Stellungnahme des Abteilungsleiters für USA-Fragen beim Außenministerium der DVR Korea

Der Abteilungsleiter für USA-Fragen beim Außenministerium der Demokratischen Volksrepublik Korea, Kwon Jong Kun nahm am 11. August eine Stellung.

Darin hieß es: Ein Dummkopf wird mit dem Alter törichter. Das ist beim südkoreanischen Machthaber der gleiche Fall.

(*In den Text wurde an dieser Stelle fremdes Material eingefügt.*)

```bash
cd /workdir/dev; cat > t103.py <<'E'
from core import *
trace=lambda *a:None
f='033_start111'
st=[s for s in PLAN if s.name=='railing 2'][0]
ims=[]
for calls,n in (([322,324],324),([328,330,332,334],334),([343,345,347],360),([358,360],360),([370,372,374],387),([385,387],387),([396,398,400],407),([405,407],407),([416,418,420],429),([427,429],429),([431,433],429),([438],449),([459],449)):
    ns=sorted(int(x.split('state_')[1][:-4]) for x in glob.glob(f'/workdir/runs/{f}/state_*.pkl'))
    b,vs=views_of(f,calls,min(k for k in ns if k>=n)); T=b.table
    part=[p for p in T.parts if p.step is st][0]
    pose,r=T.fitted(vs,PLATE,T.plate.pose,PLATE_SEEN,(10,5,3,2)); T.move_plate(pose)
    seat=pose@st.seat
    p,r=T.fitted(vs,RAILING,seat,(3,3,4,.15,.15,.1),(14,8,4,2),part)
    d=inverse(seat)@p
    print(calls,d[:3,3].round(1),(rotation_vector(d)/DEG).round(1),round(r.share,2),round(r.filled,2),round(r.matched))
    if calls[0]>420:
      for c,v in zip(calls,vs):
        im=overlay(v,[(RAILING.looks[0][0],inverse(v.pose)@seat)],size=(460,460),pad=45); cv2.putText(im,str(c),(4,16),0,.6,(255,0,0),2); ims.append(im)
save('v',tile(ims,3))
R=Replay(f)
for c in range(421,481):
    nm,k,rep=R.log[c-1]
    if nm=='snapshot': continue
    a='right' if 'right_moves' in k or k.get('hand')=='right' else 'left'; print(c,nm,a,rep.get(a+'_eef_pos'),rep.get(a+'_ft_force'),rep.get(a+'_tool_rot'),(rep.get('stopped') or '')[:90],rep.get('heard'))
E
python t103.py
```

Die südkoreanischen Behörden benannten die gemeinsame Militärübung „Bündnis 19-2“ in die „Übung der gemeinsamen Kommandostelle Südkoreas und der USA in der zweiten Hälfte des Jahrs“ um und machten bekannt, dass diese Übung ab 11. August in vollem Gange vonstattengehen wird.

Mit der Umbenennung der Übung ändert sich der aggressive Charakter dieser Übung überhaupt nicht, und die DVRK-Seite wird dieser Übung nicht nur mit bloßen Händen zusehen. Wenn die südkoreanische Seite so gedacht hat, ist dies wahrhaft dumm.

Der Mist im schönen Umschlagtuch stinkt noch immer.

Unübersehbar war dabei, dass das Blaue Haus im Zusammenhang mit der regelmäßigen Modernisierung der konventionellen Waffen der DVRK die Notsitzung der betreffenden Minister einberufen hatte und zwar in der Friedenszeit.

Bei der letzten Machtdemonstration der KVA konnte Südkorea nicht einmal die Reichweite der Raketen feststellen, sodass es von allen Menschen verspottet wurde.

Anstatt daraus die Lehre zu ziehen, handelt Südkorea dumm und lächerlich. Mit unserer Demonstration hat Südkorea gar nichts zu tun.

Vielleicht könnten die südkoreanischen Bürger diese Handlung vom Blauen Haus als Verteidigung der Sicherheit betrachten.

Der feige Hund bellt lauter. Das ist die Meinung von uns.

Selbst der US-Präsident bezeichnete den Testschuss der konventionellen Waffe der DVRK als einen ziemlich kleinen Raketentest, den alle Länder unternehmen können. Damit erkannte er in der Tat das Recht der DVRK als eines souveränen Staates auf Selbstverteidigung an.

Aber Südkorea, das überhaupt kein Recht dazu hat, davon zu reden, spricht im Zusammenhang mit der Entwicklung der selbstverteidigenden Streitkräfte der DVRK von der Verschärfung der militärischen Spannung und Forderung nach der Einstellung.

Derzeit führt Südkorea die gemeinsame Militärübung gegen die DVRK offen durch und bekrittelt andererseits die DVRK, was wahrhaft unverschämt ist.

Wir sind sehr enttäuscht, dass unser Gesprächspartner so ungebildet und dumm ist.

Wenn die südkoreanischen Behörden mit der Umbenennung der Militärübung diese Krise zu überwinden versuchen, ist es wahrhaft eine falsche Kalkulation.

Wenn künftig eine günstige Tendenz zum Dialog besteht und die DVRK diesen Dialog aufnimmt, ist dieser Dialog zwischen der DVRK und den USA, auf keinen Fall zwischen dem Norden und Süden. Das soll Südkorea klar begreifen.

Diesmalige Militärübung zielt auf die DVRK. Südkorea soll künftig auf solche Militärübung völlig verzichten oder mit Aufrichtigkeit über diese Übung keine Ausrede und eine Klärung finden. Sonst gibt es gar keinen Kontakt zwischen dem Norden und Süden.

Die DVRK-Seite wird dies berechnen und die Haltung der südkoreanischen Behörden aufmerksam verfolgen.

Wenn Südkorea erneut solche lächerliche Sophisterei fallen lässt, wird es dummerweise mit Öl das Feuer zu löschen versuchen.

Das Blaue Haus wird wegen der Sorge um seine Sicherheit keinen ruhigen Schlaf in der Frühe haben.